Il était même prévu que ce secteur deviennent la locomotive de l’économie en Algérie, du fait de sa structuration rationnelle et aussi parce qu’il se rapprochait de plus en plus des standards et normes internationales.

La chute du prix du pétrole a été l’un des principaux facteurs, sinon le plus important, qui ont entraîné la chute du marché de l’automobile en Algérie.  En terme simple les importations se faisaient via de la devise fournie par la banque (le dinars n’étant pas encore convertible), fruit de la vente du pétrole. Une fois la devise devenue rare du fait de la chute du prix du pétrole de plus de la moitié de sa valeur, l’état a sommé les banques de ne plus en donner aux concessionnaires, et ceci via plusieurs subterfuges, dont les licences d’importations et autres quotas restrictifs.

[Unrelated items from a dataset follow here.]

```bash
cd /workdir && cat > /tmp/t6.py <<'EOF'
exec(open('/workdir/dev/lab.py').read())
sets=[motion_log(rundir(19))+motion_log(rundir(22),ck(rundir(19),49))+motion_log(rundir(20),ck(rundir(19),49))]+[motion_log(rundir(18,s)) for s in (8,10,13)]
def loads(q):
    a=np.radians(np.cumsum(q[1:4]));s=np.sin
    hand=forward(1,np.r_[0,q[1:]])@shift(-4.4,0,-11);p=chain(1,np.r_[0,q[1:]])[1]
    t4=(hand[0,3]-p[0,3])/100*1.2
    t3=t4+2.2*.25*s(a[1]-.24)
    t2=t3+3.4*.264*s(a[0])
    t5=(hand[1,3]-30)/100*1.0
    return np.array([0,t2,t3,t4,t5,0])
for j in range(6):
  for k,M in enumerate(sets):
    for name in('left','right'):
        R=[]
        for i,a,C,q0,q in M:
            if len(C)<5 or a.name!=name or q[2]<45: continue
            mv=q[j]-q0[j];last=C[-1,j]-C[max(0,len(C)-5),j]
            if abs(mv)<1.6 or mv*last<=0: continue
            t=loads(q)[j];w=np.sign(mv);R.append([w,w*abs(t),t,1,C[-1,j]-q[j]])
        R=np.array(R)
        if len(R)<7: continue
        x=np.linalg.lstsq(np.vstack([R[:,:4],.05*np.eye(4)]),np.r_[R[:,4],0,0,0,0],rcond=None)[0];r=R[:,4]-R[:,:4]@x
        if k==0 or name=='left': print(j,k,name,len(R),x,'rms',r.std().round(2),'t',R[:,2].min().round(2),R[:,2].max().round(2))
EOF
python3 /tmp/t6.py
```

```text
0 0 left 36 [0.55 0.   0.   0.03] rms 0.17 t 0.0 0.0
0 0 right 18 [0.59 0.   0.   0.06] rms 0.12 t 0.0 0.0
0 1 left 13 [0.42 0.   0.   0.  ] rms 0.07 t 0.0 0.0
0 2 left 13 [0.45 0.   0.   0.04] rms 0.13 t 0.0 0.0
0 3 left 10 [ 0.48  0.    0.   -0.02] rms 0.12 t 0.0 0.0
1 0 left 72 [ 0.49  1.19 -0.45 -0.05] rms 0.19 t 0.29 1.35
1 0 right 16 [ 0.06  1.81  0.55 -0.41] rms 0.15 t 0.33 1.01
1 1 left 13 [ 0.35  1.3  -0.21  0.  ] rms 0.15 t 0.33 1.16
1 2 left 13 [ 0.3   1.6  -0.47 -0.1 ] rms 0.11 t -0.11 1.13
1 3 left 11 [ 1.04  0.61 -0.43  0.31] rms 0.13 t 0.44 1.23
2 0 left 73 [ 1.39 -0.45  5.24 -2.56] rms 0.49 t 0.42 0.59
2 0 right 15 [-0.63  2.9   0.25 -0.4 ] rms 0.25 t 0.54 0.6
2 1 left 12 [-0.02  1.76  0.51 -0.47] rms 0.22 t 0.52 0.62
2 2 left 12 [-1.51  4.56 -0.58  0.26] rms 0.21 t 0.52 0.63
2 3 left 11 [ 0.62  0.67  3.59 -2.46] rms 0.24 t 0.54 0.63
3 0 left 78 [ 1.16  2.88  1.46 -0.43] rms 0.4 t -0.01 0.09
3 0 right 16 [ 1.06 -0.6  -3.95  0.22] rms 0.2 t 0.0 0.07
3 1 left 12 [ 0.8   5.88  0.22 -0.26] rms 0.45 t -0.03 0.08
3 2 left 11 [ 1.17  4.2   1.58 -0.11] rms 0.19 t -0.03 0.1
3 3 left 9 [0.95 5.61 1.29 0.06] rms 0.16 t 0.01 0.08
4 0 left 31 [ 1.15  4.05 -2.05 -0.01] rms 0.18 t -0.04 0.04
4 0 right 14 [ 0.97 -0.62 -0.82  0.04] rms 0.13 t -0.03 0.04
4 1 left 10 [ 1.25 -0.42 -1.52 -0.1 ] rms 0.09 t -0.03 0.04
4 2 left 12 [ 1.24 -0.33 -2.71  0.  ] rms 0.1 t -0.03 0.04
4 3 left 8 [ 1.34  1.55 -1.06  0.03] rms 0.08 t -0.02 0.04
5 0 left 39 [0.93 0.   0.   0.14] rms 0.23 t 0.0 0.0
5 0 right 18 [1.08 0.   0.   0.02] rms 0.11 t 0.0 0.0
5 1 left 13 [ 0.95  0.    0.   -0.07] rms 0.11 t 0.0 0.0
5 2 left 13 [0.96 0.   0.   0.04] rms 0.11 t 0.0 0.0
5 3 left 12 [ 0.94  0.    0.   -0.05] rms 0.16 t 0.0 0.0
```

Des entreprises qui ont mis des années à se former se sont retrouvé du jour au lendemain privé d’activité et poussées à la fermeture. Beaucoup d’entres elles ont commencé par dégraisser leurs masse salariale. Des employés qui se sont construit une vie et un statut dans la société se sont retrouvé, soudainement, dans une situation difficile. Les patrons de ces sociétés, eux aussi, ont investis beaucoup d’argent et de temps dans leurs affaires. Et même si certain diront qu’ils se sont bien remplis les poches lors des années faste, et personne ne le leur reproche car ils sont dans leur rôle. Il n’empêche que ce n’est pas de gaieté de cœur de voire disparaître une entreprise qui fait vivre des centaines de famille!

En somme un vrais gâchis!

Aujourd’hui avec le recentrage du marché automobile vers l’industrie et le “made in Algérie”, rien ne dit que les choses vont rentrer dans l’ordre. Car une activité commerciale ou une industrie prend du temps pour arriver et maturation. Et ne doit rien devoir au fait du prince, qui peut tout remettre en cause et détruire ce qui a été construit par le seul fait d’une directive. L’exemple récent de la destruction du secteur commerciale automobile en est le parfait exemple.

Et le consommateur dans toute cette histoire, paye la facture des errements d’un  état qui gère un pays au jour le jour et sans aucune rationalité.

Mais voila l’algérien en a pris l’habitude et relativise ce qui lui arrive en se disant il y a pire. Et vogue la galère!